Deniz, Boğaziçi Üniversitesi'nde yaşananlar nedeniyle yaptığı açıklamada, Boğaziçi Üniversitesi'nde yaşananlara destek verenlerin hukuka, kanuna ve mevzuata uygun olarak gerçekleştirilen rektör atamasını kendi ideolojik saplantılarını kullanarak algısal yöntem ve söylemlerle bir eylem kapasitesi oluşturma gayretkeşliği içinde olduklarını belirtti.

Deniz, yeni atanan rektörün daha önce bir siyasi partiden aday olmasının bahane edildiğini ve rektör olarak görevlendirilmesine karşı çıkıldığını belirterek şöyle devam etti:

Karşı çıkanların siyasi özgürlüklerden ne anladığı, amaçlarının bilim değil, sadece ideoloji olduğu, bazı hak ve özgürlükleri sadece kendilerine yakıştırdıkları, vandallıklarından ve sürekli darbe arayışlarından açıkça belli olmaktadır.

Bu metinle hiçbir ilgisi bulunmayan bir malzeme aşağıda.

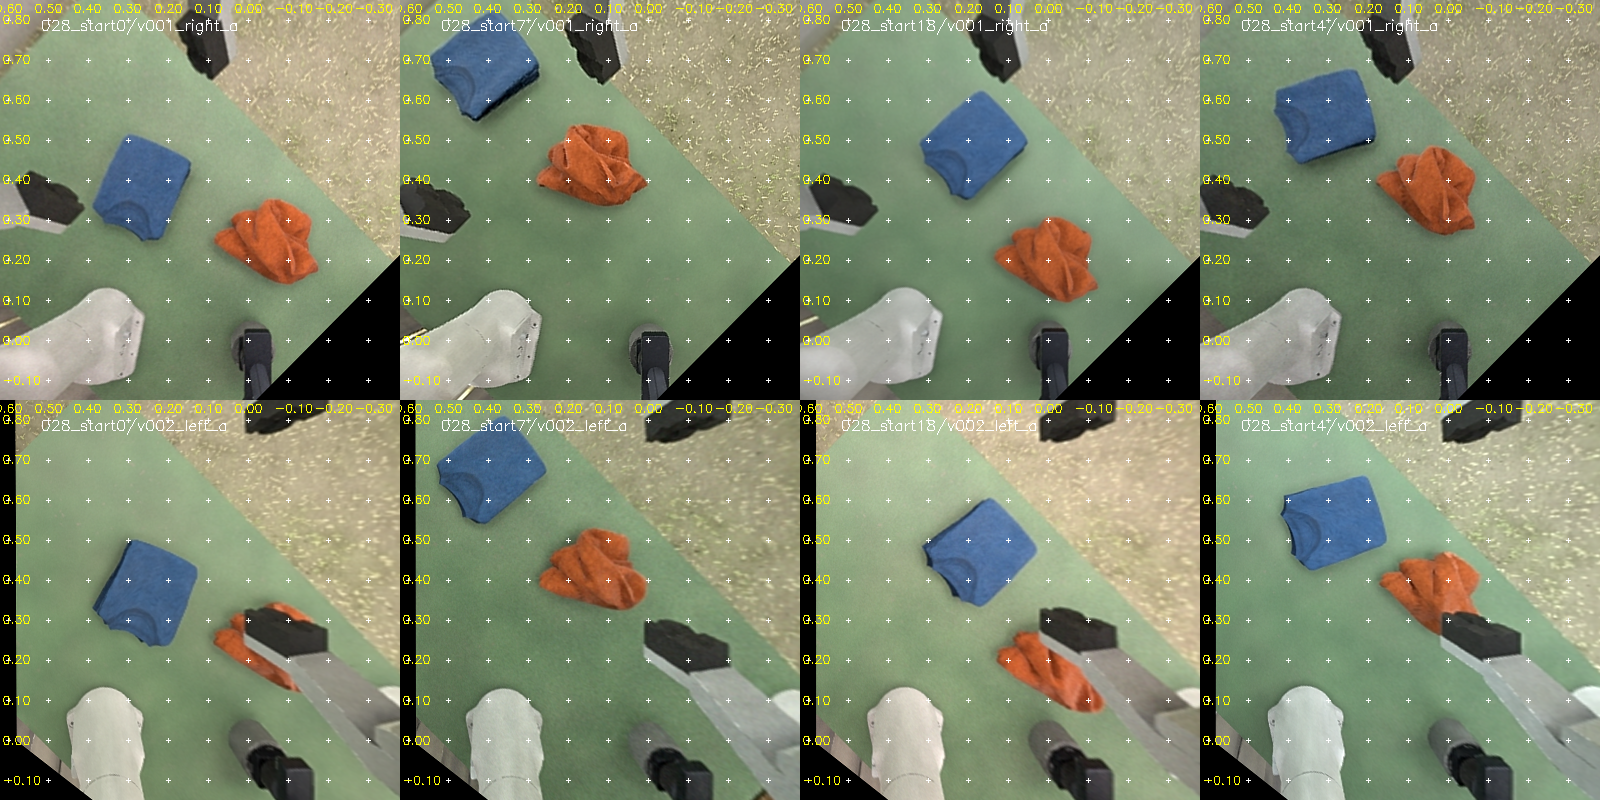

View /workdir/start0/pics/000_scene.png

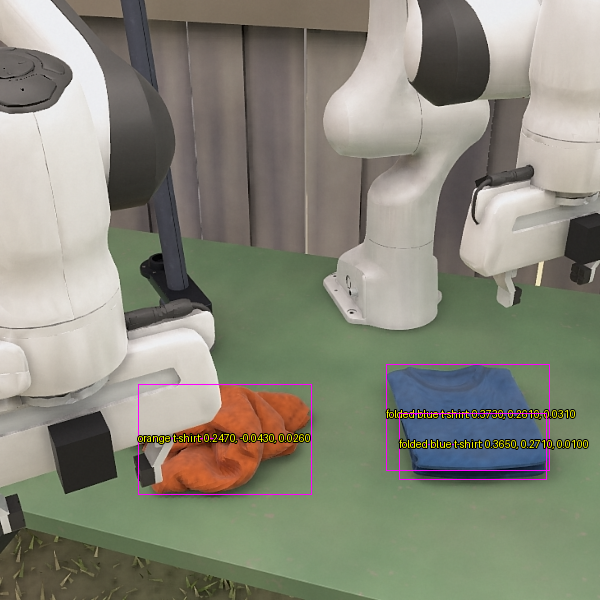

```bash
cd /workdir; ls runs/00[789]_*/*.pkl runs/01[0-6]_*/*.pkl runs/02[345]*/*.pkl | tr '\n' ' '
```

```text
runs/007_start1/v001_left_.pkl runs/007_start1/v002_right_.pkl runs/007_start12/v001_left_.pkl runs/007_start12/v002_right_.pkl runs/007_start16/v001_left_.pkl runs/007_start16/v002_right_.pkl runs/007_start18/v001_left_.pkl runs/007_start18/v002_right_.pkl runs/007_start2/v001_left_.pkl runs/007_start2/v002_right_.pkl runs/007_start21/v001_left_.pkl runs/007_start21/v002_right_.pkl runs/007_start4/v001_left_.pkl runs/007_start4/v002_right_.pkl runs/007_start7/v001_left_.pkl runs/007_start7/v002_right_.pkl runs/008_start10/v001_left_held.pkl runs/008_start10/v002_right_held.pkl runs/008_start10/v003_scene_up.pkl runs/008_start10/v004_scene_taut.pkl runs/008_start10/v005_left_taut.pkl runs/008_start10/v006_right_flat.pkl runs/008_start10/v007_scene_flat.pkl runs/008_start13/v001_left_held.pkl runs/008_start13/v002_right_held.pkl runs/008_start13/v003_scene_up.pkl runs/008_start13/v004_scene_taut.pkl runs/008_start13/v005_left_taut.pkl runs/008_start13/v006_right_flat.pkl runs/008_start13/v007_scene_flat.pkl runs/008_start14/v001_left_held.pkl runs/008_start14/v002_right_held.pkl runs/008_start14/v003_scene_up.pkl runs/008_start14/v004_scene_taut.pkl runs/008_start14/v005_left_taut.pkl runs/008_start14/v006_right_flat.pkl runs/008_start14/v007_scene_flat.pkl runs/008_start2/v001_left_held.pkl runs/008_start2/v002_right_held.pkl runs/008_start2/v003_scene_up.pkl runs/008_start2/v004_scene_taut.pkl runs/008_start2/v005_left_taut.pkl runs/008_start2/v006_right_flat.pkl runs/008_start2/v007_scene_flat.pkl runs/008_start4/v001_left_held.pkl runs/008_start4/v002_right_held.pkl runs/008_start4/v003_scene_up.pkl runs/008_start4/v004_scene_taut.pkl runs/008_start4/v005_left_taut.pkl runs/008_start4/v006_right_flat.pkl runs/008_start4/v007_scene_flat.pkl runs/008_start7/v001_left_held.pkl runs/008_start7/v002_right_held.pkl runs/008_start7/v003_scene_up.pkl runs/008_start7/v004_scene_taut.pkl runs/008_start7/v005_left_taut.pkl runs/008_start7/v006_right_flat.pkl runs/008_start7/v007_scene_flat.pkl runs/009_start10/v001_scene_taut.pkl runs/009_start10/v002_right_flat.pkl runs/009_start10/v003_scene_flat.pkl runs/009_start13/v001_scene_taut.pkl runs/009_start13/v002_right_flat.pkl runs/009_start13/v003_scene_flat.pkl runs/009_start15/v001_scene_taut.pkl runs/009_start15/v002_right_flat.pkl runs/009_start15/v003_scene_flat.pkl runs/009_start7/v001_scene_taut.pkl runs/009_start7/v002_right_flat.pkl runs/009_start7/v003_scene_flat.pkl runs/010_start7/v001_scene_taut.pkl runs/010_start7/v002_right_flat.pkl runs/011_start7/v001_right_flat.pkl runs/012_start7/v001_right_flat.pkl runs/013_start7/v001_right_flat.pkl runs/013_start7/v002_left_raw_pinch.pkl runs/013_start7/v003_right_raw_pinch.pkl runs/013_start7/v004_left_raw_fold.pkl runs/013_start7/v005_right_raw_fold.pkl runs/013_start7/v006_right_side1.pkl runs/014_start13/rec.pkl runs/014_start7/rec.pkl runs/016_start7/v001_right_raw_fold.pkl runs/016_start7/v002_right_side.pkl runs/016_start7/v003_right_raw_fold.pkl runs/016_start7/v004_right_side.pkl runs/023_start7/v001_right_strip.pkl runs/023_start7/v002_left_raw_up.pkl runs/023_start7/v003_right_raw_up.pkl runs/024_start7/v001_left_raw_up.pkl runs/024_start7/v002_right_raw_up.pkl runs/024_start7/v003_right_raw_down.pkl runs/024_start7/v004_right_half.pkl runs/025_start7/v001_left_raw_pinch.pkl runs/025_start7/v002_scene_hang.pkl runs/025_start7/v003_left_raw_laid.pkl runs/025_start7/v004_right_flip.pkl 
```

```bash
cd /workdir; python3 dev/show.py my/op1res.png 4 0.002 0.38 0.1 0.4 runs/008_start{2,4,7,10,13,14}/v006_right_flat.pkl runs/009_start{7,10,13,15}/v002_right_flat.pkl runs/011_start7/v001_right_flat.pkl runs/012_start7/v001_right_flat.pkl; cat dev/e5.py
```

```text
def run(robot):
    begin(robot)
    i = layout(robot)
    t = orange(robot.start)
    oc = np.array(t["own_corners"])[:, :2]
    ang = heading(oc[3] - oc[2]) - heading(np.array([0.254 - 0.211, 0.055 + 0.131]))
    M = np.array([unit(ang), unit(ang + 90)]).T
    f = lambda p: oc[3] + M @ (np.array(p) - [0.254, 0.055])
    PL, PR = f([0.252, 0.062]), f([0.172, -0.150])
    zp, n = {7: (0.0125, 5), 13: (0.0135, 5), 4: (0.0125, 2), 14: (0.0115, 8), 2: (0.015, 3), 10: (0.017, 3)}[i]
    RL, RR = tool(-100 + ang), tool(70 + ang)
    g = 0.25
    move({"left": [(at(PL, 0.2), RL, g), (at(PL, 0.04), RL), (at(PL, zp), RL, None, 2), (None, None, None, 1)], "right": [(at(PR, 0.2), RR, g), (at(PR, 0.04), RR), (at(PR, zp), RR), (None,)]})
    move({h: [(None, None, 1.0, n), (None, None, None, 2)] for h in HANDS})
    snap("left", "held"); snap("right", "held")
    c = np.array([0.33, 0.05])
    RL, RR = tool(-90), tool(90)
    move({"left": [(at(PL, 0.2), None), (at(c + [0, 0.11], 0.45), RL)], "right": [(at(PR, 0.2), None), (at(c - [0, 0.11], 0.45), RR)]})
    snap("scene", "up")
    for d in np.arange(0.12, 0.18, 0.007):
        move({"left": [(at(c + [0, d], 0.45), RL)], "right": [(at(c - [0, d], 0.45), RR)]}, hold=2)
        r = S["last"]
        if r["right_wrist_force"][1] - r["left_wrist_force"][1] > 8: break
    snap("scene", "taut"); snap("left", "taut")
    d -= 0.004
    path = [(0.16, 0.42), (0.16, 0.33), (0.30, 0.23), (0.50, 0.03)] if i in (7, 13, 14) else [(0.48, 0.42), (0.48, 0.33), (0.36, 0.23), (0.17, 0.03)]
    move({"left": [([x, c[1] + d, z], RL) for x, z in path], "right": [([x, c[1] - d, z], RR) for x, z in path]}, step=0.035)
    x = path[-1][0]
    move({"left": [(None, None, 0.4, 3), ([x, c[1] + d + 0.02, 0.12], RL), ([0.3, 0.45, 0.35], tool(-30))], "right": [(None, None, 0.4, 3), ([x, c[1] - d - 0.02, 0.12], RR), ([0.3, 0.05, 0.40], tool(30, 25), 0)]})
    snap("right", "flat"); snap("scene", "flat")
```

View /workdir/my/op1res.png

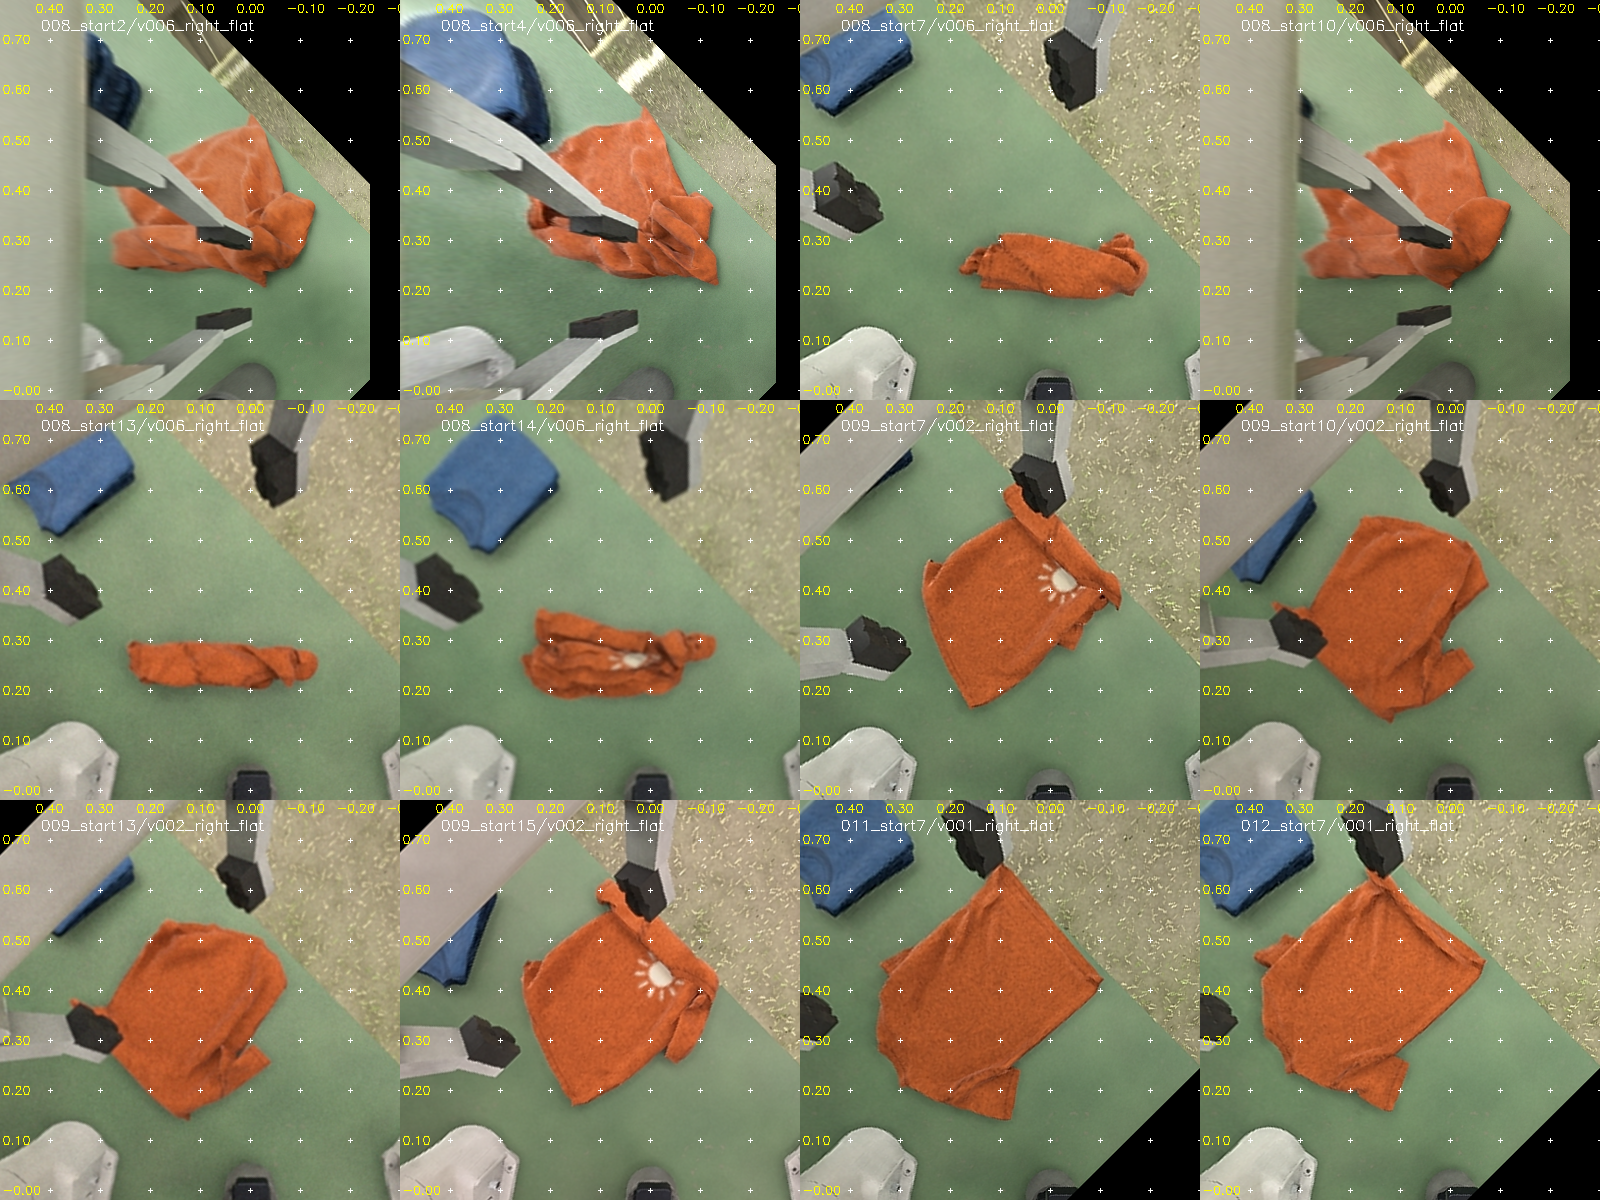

İliklerine kadar işlemiş vesayetçi, darbeci ahlaksızlıkla hareket edenlerin kamu kurumlarının devlete ait millete hizmet mekânı olduğunu bilmeleri, bilmiyorlarsa da öğrenmeleri gerekmektedir. Bu güruh, her ortamda akademisyenlere ve kamu görevlilerine siyaset yasağının kaldırılmasını savunurken, kendilerinden görmedikleri kişilere karşı ne kadar gaddar ve ideolojik körlük içinde olduklarını bir defa daha gösterdiler.

Gösteri adı altında sürdürülen arbedede üniversite öğrencilerinden ziyade terör örgütleriyle iltisaklı kişilerin olması, işin amacını ve meşruiyet derecesini zaten göstermektedir. Ayrıca, nereden zuhur ettikleri belli olmayan sapkın bireylerin oluşturulan kaotik ortamda ortaya çıkmaları, kendilerine alan açmaya çalışmaları, seslerini duyurma gayretleri, bu topraklarda asla gerçekleşmeyecek meşruiyet arayışıyla kinlerini kusmaları beyhude bir çırpınmadır."

Üniversitedeki eylemleri "Gösteri kılığında darbe arayışı" olarak nitelendiren Deniz,  kıblemiz olan Kâbe’nin resminin saygısızca yere atıldığını hatırlatarak, şunları  kaydetti:

"Mesele Boğaziçi değil, sen hâlâ anlamadın mı’ pankartıyla ‘Gezi’yle akrabalığını ortaya koyanlar, aradıklarını asla bulamayacaklardır. Milletimiz, bu ve benzeri olayları ve tezgâhları basiretiyle görmekte, ferasetiyle değerlendirmekte, sabırla ve tahammülle izlemektedir."
"Biz her zaman düşünce ve fikir özgürlüğünden yanayız. Mağdur olan herkesin hakkını ararız, sözcülüğünü yaparız. Fikrine katılmasak bile herkesin düşüncesini ifade etmesinden yanayız. Ülkemizde elbette insanlar demokratik haklarını kullanmalı, gösteri yapabilmeli, yürüyüşle hak arayabilmelidir. Ancak küresel güçlere payandalık yapanların, ipleri emperyalistlerin elinde olan kuklaların, kendini kamufle eden etki ajanlarının, milletin iradesine ipotek koymak isteyenlerin, vesayet özlemiyle her şeye teşne olanların vandallıklarını özgürlük saymak safdilliktir.

Memur -Sen olarak, yasakların ve sınırlamaların kalkması, özgürlük alanlarının genişlemesi için mücadele ederken; görüntüsü yerli, zihniyeti yabancı, istiklal mücadelesinin manasını bilmediği için istikbali müstemleke temsilciliği olarak hayal eden, kaosla beslenen bu zihniyetin milletimizin iradesine ket vurmasına, devletin bağımsızlığına kast edenlerin daima karşısında olacak ve 28 Şubat’ta, 17/25 Aralık’ta, 15 Temmuz’da olduğu gibi, Boğaziçi'ndeki darbe arayışına geçit vermeyeceğiz. Ülkemizin, milletimizin ve devletimizin yanında aynı kararlılıkla duracağız."